Abstract: TH-PO0800
Rare Overlap of Recurrent Phospholipase A2 Receptor (PLA2R)-Positive Membranous Nephropathy (MN) with Concomitant Tubulointerstitial Nephritis and Uveitis (TINU): A Case Report
Session Information
- Glomerular Case Reports: Membranous, PGN, GBM, and More
November 06, 2025 | Location: Exhibit Hall, Convention Center
Abstract Time: 10:00 AM - 12:00 PM
Category: Glomerular Diseases
- 1402 Glomerular Diseases: Clinical, Outcomes, and Therapeutics
Authors
- Persaud, Steven H., USF Nephrology Fellowship, Tampa, Florida, United States
- Patel, Aditya NitinKumar, USF Observer, Tampa, Florida, United States
- Malhotra, Ruchika, USF Nephrology Fellowship, Tampa, Florida, United States
- Bassil, Claude, USF Nephrology Fellowship, Tampa, Florida, United States
- P Narayanankutty, Naveen, USF Nephrology Fellowship, Tampa, Florida, United States
Introduction
TINU syndrome is a rare oculorenal syndrome that uncommonly coexists with PLA2R-positive MN. This case highlights the rare overlap of these two conditions, posing a challenge to diagnosis and treatment.
Case Description
A 23-year-old man with a history of MN diagnosed in 2020, treated with mycophenolate mofetil and prednisone, which was in remission for a few years with <1g/day of proteinuria, presented with bilateral eye redness, pain, photophobia, and headaches.

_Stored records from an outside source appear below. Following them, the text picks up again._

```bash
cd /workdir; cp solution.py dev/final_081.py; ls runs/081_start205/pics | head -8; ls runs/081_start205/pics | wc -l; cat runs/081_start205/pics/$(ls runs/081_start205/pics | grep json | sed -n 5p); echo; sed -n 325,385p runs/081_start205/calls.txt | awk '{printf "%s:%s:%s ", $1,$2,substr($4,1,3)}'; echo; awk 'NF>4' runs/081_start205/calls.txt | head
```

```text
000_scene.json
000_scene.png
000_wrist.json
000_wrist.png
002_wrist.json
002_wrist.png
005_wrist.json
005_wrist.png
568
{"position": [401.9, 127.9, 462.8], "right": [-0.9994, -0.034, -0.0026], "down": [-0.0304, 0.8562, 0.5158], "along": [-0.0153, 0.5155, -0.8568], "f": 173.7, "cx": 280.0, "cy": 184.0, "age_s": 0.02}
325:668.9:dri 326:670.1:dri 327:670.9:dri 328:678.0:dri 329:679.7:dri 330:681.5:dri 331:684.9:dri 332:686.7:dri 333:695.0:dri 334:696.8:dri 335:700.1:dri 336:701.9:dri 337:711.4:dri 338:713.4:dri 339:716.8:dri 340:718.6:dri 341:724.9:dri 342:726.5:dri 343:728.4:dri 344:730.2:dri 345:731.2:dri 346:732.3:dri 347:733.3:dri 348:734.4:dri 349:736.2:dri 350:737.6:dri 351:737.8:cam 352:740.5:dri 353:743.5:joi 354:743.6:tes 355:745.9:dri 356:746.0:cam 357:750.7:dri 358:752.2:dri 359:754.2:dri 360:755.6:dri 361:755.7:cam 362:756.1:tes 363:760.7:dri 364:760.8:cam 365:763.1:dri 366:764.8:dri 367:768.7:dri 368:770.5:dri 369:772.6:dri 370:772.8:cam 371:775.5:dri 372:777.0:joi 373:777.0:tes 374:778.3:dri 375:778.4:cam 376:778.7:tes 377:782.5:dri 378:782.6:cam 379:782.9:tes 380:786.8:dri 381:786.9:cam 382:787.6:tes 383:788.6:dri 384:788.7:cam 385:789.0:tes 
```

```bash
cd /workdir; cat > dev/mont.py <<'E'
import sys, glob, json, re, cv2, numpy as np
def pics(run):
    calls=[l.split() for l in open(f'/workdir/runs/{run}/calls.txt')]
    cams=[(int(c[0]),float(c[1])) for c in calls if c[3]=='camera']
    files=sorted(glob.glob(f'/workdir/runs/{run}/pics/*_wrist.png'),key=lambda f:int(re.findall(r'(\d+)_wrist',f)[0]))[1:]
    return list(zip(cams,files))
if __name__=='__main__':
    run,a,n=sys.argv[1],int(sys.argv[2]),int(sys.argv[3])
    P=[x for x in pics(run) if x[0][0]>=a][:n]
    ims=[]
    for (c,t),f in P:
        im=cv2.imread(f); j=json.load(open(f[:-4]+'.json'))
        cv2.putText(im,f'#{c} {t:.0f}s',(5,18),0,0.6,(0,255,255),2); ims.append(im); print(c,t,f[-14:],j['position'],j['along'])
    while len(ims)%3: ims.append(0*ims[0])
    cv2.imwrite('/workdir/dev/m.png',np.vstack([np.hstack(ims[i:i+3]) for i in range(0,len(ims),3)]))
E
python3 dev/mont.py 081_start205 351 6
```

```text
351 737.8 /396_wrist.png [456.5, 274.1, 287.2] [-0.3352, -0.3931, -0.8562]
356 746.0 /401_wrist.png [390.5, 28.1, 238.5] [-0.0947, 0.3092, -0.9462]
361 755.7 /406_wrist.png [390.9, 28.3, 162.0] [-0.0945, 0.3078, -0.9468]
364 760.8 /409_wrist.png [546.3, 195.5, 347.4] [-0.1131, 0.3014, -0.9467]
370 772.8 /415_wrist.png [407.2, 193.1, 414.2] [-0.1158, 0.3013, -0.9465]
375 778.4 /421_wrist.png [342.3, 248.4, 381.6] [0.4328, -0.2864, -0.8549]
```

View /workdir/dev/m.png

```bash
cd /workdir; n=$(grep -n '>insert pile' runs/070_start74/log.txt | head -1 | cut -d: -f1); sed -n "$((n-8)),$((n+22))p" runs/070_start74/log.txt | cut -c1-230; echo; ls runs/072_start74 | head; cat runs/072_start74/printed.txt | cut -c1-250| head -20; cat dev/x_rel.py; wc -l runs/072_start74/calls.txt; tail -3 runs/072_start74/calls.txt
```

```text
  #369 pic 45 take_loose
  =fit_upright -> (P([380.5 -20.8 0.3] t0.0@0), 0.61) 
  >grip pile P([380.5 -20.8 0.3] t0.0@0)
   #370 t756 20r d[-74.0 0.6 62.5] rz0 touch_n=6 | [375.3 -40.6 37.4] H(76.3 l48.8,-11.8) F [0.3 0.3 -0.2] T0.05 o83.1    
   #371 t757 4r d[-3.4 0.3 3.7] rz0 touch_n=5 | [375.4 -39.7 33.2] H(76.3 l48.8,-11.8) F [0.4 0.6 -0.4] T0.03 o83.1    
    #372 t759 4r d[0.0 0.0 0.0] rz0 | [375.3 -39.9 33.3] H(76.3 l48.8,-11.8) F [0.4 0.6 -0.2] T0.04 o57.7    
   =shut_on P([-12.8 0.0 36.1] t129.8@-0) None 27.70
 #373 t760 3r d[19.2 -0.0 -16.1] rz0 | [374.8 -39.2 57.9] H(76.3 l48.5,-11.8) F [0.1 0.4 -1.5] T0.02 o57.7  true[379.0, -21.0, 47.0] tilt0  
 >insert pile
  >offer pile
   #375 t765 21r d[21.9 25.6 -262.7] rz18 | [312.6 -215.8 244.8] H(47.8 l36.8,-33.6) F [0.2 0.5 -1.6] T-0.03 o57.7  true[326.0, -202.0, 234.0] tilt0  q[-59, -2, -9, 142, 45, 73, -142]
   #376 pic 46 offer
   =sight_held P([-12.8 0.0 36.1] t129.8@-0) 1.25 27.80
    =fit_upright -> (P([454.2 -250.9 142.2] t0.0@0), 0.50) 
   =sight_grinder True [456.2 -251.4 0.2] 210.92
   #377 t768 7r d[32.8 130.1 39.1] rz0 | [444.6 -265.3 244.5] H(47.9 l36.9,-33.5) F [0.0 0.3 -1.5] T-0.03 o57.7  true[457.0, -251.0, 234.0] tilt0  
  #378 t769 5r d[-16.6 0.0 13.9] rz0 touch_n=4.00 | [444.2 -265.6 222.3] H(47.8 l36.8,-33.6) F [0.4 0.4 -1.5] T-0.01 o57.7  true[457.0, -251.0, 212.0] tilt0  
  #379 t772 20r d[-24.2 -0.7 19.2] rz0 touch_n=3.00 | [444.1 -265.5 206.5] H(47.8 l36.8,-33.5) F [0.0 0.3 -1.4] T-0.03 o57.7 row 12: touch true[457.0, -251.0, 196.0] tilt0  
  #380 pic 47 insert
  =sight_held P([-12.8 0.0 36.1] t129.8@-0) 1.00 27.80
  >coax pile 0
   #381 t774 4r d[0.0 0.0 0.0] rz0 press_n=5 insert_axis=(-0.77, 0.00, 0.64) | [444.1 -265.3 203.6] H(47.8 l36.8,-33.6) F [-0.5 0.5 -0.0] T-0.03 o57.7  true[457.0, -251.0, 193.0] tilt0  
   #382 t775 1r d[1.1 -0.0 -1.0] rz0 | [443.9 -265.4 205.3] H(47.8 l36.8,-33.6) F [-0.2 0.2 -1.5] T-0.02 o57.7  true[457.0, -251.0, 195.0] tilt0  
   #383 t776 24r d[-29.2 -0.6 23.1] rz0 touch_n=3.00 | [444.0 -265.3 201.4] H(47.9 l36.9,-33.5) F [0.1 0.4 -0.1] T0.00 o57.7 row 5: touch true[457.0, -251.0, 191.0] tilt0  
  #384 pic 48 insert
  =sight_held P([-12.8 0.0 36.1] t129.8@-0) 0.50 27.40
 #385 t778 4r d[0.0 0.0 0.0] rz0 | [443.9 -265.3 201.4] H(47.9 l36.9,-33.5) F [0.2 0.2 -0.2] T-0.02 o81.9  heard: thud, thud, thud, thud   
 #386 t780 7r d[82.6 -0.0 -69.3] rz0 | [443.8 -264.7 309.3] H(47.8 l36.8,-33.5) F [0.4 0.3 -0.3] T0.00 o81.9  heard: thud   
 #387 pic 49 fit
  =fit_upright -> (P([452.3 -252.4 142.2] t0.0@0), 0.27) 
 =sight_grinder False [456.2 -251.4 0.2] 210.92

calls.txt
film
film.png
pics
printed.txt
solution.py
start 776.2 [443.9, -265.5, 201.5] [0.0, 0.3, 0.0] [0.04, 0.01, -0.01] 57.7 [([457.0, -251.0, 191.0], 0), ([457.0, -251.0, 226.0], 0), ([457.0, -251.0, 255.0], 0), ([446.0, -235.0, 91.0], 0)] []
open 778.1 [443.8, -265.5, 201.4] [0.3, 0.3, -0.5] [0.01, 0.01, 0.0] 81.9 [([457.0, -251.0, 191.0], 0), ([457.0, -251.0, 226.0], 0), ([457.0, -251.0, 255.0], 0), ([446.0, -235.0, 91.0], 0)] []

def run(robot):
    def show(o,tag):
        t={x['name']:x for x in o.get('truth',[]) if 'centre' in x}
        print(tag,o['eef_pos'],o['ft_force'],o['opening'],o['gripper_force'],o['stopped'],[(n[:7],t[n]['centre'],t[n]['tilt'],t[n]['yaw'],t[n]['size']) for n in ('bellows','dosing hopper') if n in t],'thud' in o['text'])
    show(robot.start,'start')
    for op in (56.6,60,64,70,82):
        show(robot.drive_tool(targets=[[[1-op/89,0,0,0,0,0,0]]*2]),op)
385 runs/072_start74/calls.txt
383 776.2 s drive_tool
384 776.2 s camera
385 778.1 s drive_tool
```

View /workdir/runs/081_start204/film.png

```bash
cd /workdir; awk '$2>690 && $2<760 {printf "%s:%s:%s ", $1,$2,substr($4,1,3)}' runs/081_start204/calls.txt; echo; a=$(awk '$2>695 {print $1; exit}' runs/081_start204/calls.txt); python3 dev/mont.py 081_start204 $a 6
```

Unfortunately, there was a discontinuation of medications.
Lab evaluation showed nephrotic-range proteinuria 22g/24hr, microscopic hematuria, severe hypoalbuminemia 1.2 g/dl, anemia Hgb 7.0 g/dl, elevated creatinine 6.7 mg/dl, rare eosinophiluria, thrombocytosis, positive EBV IgG and normal IgG4. The ophthalmic exam confirmed anterior uveitis. A CT guided kidney biopsy revealed PLA2R-positive MN (EM stage 3) with superimposed mild chronic active tubulointerstitial nephritis, severe interstitial fibrosis 70%, and tubular atrophy. Immunofluorescence (IF) showed subepithelial and intramembranous, electron-dense, immune complex deposits. These features suggested recurrent MN with possible TINU syndrome. Topical and systemic corticosteroids were preferred for treatment, with a plan of likely needing hemodialysis in the future due to severe interstitial fibrosis and limited use of DMARDs (disease-modifying anti-rheumatic drugs) or immunosuppressants.
Discussion
This case highlights the fact that recurrent MN can present with TINU syndrome as a clinical picture. Ophthalmologic evaluation could worthy in MN to prevent progression to TINU, if any.